Hindutva Watch received an email from X informing them that Haryana police wanted one of their tweets to be taken down in the aftermath of the Nuh violence, where it documented Hindu extremists using the violent slogan “Jab Mulle Kaate Jaayenge Ram Ram Chillaayenge.” (“When Muslims will be slaughtered, they will scream Lord Ram’s name.)”
“There is an attempt to silence us because our documentation of the hate speeches against religious minorities in India is being used by journalists outside India as well,” Hindutva Watch’s Washington-based admin Raqib Hameed Naik said to the Daily Dot. “So, internationally this puts the Indian government in an uncomfortable position as they can’t defend this. Hate speeches documented by us were used by petitioners who went to India’s Supreme Court to file a case against hate speech. That’s why they want to stop the documentation of hate speeches.”

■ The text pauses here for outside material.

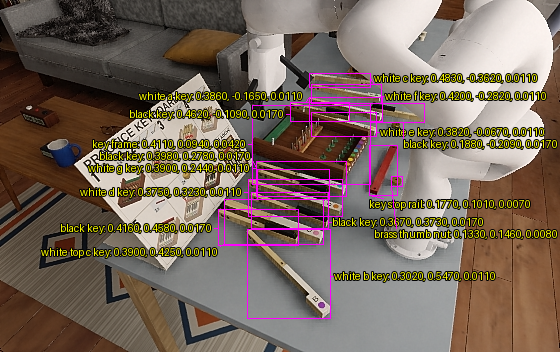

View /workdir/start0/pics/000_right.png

In just the last year, Hindutva Watch received six emails from X informing it that various agencies in India wanted its tweets documenting hate speech against Muslims to be withheld in India. Four requests were approved.
In July, one even went further. A request from a law enforcement agency in India’s state of Maharashtra called for its X account to be entirely withheld inside India, claiming that it violates India’s Information Technology Act.
The Modi government going after journalists and activists documenting videos of hate speech is setting a dangerous precedent that could be followed and iterated on by successive governments.
As this government is aggressively censoring videos on X, journalists like Zubair now don’t post videos documenting anti-Muslim hate speeches and hate crimes as frequently as they used to.
“By censoring the videos, this government wants to kill this system of documentation which demoralizes journalists to do this work,” said Zubair. “This also allows the government to escape accountability.”
“It’s very unlikely that this is going to stop,” fears Nail. “This government has set an example on how to control information which is uncomfortable for them.”